The raid on the 2nd GFS first landing wasn't supposed to be short. But the headed off the edge of the battlemap, and I tried to expand it . . . and this frelled up the whole map. The walls got moved off, the PCs dumped in a corner, ugh. I had to delete the whole map and re-do it. I couldn't do that during the session, so we ended early. I gave the players a choice - take a re-do, undo the expended potions and so on, and get back to town . . . or stay in the dungeon and do the whole "roll to see if people can join in" approach of a split session. They went with the leave and come back, since they can arm up and if we're delayed enough, get some ordered equipment. Fair enough. I shouldn't have been trying to play with the scene during play.

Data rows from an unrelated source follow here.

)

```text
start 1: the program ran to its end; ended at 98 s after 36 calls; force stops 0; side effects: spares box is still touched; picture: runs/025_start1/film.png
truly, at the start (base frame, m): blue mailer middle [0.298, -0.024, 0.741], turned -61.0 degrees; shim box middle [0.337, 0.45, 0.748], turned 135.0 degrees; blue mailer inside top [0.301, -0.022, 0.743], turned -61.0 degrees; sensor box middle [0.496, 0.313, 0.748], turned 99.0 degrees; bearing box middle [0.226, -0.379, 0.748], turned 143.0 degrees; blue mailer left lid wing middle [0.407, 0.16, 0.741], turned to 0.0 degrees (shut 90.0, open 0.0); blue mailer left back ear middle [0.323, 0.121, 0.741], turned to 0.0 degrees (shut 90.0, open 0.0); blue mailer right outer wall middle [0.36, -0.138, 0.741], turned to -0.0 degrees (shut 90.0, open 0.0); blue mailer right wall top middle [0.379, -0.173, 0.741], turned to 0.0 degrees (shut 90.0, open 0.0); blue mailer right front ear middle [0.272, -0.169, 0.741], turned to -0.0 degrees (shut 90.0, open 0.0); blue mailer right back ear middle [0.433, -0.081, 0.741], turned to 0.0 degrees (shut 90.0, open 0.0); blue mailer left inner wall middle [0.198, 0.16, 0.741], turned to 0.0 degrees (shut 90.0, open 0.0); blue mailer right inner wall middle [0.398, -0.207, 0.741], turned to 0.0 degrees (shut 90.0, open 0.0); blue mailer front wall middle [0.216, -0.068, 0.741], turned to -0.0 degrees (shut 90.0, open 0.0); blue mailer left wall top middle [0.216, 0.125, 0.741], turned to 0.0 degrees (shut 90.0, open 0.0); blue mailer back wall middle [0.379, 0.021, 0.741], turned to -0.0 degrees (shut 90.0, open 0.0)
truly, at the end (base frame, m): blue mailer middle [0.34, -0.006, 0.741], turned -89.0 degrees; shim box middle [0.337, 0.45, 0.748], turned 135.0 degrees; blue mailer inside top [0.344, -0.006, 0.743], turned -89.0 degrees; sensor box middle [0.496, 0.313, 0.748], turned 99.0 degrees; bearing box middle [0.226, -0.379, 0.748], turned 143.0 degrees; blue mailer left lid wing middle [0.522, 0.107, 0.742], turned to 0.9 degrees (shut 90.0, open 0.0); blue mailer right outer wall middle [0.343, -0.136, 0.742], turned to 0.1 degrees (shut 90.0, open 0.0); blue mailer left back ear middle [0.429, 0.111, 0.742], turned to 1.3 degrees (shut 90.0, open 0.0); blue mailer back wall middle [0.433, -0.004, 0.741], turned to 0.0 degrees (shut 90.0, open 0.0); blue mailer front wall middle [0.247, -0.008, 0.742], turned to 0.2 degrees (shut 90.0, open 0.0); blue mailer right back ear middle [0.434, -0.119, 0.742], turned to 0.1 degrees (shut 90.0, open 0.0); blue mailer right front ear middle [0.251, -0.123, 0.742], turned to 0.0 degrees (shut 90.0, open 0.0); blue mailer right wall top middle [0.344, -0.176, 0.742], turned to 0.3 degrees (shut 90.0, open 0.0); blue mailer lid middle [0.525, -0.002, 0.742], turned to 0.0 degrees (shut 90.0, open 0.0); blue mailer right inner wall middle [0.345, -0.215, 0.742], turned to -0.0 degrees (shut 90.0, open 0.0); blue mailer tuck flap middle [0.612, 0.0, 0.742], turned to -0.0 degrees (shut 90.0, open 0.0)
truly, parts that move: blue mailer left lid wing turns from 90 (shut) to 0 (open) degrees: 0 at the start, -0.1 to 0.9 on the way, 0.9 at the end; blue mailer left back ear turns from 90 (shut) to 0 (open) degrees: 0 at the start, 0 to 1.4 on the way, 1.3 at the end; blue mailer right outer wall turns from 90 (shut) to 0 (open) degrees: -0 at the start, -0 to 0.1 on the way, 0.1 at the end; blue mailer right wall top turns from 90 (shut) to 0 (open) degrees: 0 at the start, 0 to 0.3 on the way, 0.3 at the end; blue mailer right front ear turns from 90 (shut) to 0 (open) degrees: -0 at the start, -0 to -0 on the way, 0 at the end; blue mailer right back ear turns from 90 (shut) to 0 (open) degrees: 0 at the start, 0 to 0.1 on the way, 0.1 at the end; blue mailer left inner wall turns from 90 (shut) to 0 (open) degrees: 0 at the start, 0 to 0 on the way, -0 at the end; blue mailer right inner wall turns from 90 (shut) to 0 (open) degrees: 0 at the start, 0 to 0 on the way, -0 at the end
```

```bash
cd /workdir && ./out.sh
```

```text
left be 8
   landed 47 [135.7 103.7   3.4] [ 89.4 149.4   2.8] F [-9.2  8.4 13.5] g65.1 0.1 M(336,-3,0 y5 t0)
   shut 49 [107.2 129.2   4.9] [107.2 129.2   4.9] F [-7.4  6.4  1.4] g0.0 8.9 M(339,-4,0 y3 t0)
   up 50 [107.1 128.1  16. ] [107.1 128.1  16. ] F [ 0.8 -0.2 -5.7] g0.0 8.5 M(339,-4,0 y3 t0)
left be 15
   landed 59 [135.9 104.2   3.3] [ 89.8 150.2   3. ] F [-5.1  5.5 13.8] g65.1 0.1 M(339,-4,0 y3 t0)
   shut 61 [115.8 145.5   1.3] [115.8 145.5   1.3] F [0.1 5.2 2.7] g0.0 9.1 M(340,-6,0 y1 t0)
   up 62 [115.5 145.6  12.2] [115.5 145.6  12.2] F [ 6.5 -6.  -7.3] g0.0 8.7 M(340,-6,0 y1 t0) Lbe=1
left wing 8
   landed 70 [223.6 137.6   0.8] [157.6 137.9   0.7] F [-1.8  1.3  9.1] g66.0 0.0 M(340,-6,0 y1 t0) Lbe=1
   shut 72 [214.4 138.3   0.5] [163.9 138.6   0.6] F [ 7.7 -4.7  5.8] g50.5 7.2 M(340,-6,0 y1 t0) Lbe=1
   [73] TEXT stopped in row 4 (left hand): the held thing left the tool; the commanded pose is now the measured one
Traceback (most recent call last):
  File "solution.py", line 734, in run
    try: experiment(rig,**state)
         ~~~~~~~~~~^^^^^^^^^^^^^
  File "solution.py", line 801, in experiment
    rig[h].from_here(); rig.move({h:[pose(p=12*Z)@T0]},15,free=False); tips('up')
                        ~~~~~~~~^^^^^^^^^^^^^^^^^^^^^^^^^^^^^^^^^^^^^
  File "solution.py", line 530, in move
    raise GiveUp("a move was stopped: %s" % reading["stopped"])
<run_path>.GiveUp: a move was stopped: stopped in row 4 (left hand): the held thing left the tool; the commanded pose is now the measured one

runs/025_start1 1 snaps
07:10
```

MVP was Thor for setting Vlad on fire.

Sunday, February 22, 2026

Felltower updates

I did a wee bit of Felltower work today.

- updating rumors

- restocking prep

- double-checking the maps

- and planning for our next game . . . on 3/1. Yeah, our pace has slowed down a bit. But we'll keep gaming.

Sunday, February 15, 2026

Thorker Research

The PCs captured and returned to town a thorker. They paid a sage for research on the critter, and this is what they got back.

Thorkers – probably more correctly called trorkers, are a form of hobgoblin with armored skin and nictitating membranes over their eyes. Their blood strongly resembles that of trolls. While they are definitely living creatures, they have traces of undead traits about them. The sages posit they are a strange mix of norker and troll, with infusions of the essence of wights.

- They are strongly magic resistant vs. wizardly and bardic magic. Sleep effects ignore this.
- Their touch paralyzes (resisted by HT), and direct skin contact isn’t needed.
- They’re exceeding hard to kill but sufficient damage will kill them.
- They shrug off a lot of injury (i.e. they have Damage Reduction) but this can be bypassed with fire, direct magical damage (like Dehydrate or Frostbite, for example), or using Affect Spirits.
- They regenerate quickly – slower than trolls, but only a little slower.
- They’re fearless and don’t seem to have any “human” reactions to anything – pain, included.
- They’re unaffected by poisons.
- They can see in the dark via Infravision.



Notes:

- Yes, they're inspired by Thouls from Basic D&D. I took them my own direction.

- The sleep effect was a thrown-in so they'd have some interesting weakness. I have a reason why that's the exception, but I doubt it'll be discovered. I always like the idea that you couldn't just get good mutations, you also get bad ones, in games like Gamma World. I like downsides to upsides.